Apesar de ter surgido um investidor interessado em cumprir esses dois requisitos, apareceu outro investidor que tinha objetivos diferentes para o espaço. Por isso, o processo acabou por se prolongar até dia 18 de março, altura em que o senhorio exerceu o seu direito de preferência.

“Tinham um investidor, a empresa Imparávelpuzle, de Adriano Cardoso, que iria dar continuidade à cervejaria como marisqueira e cervejaria”, comentou António Ferreira, ex-funcionário da cervejaria e representante dos trabalhadores comissão de credores, à Lusa. “A recuperação do espaço pelo senhorio deixou uma incógnita sobre os trabalhadores que agora se veem sem perspetiva nenhuma”, acrescentou.

Com este encerramento, 30 pessoas ficam sem emprego e, embora todos “estejam no fundo de desemprego, mais de metade ainda estão longe da idade da reforma”.

Moratórias podem atingir empresas em dívida

Enquanto a Cervejaria Galiza viu este desfecho por causa de dívidas acumuladas antes da pandemia, existem muitas empresas e famílias que poderão entrar em incumprimento no pagamento de prestações de crédito e terem de entregar negócios e propriedades ao banco. É o Banco de Portugal que aconselha os clientes a terem uma atitude preventiva contra essa possibilidade. Isto porque a maioria das moratórias de crédito chega ao fim em setembro e existe o risco de os clientes não conseguirem voltar a pagar essas mensalidades, acumulando dívidas.

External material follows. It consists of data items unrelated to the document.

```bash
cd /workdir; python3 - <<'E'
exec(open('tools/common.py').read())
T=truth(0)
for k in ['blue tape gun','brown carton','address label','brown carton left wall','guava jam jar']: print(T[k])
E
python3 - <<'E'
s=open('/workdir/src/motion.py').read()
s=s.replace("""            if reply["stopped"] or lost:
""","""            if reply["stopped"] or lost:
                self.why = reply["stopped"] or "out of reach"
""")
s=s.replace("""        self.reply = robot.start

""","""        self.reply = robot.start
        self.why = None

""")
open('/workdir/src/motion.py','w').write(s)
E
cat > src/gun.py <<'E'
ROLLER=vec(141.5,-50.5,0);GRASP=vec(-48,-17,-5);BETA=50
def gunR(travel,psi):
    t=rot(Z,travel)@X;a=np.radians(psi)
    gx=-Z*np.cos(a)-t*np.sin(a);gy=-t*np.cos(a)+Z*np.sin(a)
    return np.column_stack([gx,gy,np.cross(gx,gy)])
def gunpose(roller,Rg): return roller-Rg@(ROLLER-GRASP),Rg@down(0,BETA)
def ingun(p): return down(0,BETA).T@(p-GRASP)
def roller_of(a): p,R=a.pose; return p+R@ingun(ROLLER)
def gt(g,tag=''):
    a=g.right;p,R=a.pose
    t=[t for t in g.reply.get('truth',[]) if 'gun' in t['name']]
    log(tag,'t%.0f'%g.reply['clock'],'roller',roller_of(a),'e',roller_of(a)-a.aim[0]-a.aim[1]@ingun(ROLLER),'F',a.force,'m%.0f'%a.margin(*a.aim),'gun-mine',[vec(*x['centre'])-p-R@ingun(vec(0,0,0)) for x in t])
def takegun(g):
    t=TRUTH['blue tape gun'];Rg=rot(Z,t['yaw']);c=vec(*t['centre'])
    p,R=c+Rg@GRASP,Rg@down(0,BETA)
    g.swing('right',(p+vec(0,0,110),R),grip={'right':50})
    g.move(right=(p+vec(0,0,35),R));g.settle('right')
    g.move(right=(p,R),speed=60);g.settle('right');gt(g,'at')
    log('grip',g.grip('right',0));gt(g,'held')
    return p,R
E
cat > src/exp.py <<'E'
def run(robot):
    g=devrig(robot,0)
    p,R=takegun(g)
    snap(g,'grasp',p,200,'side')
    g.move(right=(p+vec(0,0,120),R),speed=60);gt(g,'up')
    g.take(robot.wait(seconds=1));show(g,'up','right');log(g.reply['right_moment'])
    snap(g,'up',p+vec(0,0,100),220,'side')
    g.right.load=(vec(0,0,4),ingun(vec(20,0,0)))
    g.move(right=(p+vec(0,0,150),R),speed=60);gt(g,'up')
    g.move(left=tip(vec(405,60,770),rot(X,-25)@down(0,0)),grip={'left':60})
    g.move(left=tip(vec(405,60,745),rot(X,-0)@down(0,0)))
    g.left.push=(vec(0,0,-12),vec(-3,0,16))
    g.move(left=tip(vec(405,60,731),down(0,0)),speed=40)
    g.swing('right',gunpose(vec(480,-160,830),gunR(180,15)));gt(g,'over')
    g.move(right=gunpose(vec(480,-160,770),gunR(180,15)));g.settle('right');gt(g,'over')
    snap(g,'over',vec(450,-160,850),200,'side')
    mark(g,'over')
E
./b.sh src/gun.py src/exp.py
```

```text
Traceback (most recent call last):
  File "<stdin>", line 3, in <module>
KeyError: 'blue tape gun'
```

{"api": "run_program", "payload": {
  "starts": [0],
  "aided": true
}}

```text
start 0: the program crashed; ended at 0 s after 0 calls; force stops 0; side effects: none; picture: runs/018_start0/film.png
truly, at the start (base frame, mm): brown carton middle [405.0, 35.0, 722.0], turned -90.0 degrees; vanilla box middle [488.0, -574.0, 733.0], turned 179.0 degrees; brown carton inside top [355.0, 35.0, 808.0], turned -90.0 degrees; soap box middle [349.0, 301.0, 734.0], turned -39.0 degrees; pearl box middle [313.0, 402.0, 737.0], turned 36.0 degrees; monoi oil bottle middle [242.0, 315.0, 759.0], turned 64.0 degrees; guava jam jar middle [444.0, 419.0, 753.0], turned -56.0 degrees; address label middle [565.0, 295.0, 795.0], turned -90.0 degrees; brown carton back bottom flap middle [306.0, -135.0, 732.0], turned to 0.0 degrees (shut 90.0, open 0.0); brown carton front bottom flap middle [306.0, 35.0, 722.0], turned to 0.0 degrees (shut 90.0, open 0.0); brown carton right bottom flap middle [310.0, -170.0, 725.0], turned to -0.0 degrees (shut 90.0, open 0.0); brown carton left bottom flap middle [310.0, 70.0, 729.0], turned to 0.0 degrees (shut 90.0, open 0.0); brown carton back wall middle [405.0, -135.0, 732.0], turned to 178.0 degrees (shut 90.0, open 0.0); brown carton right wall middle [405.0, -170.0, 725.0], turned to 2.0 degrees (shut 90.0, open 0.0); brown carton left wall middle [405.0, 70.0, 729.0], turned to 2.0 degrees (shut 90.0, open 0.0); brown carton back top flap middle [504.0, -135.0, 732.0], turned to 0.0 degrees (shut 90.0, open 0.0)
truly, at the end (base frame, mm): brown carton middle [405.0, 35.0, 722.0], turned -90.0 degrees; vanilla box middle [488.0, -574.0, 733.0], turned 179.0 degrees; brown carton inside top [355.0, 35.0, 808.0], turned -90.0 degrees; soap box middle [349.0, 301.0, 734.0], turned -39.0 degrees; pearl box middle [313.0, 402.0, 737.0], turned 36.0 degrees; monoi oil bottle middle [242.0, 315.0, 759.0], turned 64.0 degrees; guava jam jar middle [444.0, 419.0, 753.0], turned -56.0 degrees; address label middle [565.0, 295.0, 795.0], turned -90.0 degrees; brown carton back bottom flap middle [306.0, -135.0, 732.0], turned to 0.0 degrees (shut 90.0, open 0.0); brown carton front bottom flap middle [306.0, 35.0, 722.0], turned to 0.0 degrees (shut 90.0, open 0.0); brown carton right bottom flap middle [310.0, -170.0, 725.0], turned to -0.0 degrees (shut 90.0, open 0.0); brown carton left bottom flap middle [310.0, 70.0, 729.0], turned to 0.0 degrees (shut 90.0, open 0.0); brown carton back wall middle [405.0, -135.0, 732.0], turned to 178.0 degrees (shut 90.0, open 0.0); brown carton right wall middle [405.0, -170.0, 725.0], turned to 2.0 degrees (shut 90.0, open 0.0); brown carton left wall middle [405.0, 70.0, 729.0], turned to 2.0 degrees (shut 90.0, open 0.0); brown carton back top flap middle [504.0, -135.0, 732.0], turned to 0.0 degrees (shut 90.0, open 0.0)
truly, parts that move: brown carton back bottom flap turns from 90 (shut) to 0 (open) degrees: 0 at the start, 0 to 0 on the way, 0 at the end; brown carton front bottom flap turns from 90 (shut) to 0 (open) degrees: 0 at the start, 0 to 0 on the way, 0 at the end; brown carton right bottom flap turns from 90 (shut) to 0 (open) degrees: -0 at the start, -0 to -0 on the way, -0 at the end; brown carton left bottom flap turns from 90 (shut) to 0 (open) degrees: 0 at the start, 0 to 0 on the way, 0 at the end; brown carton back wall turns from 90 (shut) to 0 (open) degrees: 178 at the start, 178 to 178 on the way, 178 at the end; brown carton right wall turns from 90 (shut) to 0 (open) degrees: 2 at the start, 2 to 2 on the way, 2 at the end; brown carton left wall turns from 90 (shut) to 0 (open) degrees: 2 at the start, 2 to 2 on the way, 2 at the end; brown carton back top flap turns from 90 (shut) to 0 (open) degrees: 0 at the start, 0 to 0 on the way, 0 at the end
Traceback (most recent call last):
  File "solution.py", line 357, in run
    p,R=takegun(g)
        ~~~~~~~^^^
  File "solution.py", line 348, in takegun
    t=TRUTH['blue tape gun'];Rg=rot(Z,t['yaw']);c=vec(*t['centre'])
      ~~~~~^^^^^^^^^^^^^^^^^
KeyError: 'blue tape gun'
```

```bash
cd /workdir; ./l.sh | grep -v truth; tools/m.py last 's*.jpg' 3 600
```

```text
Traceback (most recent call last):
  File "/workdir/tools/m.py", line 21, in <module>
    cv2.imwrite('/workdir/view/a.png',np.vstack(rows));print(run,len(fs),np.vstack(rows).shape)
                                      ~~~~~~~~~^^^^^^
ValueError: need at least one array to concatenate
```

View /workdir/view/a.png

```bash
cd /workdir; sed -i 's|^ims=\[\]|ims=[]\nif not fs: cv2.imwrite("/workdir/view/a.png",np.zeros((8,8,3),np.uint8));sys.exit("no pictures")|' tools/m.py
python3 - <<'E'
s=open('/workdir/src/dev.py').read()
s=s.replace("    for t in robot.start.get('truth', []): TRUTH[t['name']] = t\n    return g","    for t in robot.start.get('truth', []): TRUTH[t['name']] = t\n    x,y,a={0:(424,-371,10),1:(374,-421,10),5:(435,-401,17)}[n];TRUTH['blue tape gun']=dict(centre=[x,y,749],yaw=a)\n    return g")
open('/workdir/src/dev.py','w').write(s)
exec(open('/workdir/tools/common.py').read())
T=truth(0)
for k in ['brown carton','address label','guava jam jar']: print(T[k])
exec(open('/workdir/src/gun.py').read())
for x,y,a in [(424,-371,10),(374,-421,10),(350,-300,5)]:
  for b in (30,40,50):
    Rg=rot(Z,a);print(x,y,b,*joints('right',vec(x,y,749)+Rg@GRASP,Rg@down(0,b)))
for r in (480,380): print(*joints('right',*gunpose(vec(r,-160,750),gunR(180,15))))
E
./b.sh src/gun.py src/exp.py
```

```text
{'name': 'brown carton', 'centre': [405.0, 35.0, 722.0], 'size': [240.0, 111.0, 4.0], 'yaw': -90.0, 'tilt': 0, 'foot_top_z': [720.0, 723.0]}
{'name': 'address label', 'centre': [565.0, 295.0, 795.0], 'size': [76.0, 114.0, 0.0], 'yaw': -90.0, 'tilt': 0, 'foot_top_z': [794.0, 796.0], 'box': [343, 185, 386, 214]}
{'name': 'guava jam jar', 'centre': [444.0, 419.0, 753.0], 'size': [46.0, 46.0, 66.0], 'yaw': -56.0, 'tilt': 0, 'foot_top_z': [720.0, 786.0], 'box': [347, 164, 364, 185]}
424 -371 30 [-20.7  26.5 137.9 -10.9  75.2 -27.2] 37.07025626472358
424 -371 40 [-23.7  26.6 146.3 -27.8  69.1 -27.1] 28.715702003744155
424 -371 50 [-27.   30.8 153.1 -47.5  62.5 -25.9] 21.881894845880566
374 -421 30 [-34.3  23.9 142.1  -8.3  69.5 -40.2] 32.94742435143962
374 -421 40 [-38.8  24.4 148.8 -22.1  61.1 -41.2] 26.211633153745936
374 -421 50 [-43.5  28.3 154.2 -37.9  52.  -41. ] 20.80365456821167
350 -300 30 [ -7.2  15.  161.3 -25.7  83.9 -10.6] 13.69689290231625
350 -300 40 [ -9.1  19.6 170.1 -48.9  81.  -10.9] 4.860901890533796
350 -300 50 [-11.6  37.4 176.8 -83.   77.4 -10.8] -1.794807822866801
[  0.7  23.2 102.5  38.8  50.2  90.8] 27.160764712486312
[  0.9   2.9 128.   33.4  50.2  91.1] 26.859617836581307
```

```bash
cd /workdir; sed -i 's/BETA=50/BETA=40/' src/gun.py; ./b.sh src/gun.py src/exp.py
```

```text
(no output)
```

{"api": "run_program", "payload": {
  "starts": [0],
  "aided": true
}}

O Jornal de Negócios avança que mais de 6,5 mil milhões de euros em empréstimos estarão em risco de incumprimento. Este valor é avançado tendo em conta 4 bancos: Caixa Geral de Depósitos (CGD), BCP, Santander Portugal e BPI. Em dezembro de 2020, as quatro instituições financeiras tinham cerca de 29 mil milhões de euros de créditos em moratória.

Como forma de contornar esse incumprimento, algumas pessoas têm pedido para juntarem os seus créditos de forma a reduzirem as suas prestações mensais. No relatório do Banco de Portugal sobre a evolução dos novos créditos, a opção que engloba a solução de crédito consolidado surge como o segundo serviço de financiamento mais pedido, aparecendo logo a seguir a cartões de crédito e linhas de crédito.

De momento, apenas as moratórias disponibilizadas pela Associação de Instituições de Crédito Especializado (ASFAC) já terminaram. A associação refere que os sinais de incumprimento são pouco significativos. Mesmo assim, vale a pena lembrar que essas moratórias são privadas, sendo que as moratórias do Estado representam a maioria dos apoios fornecidos.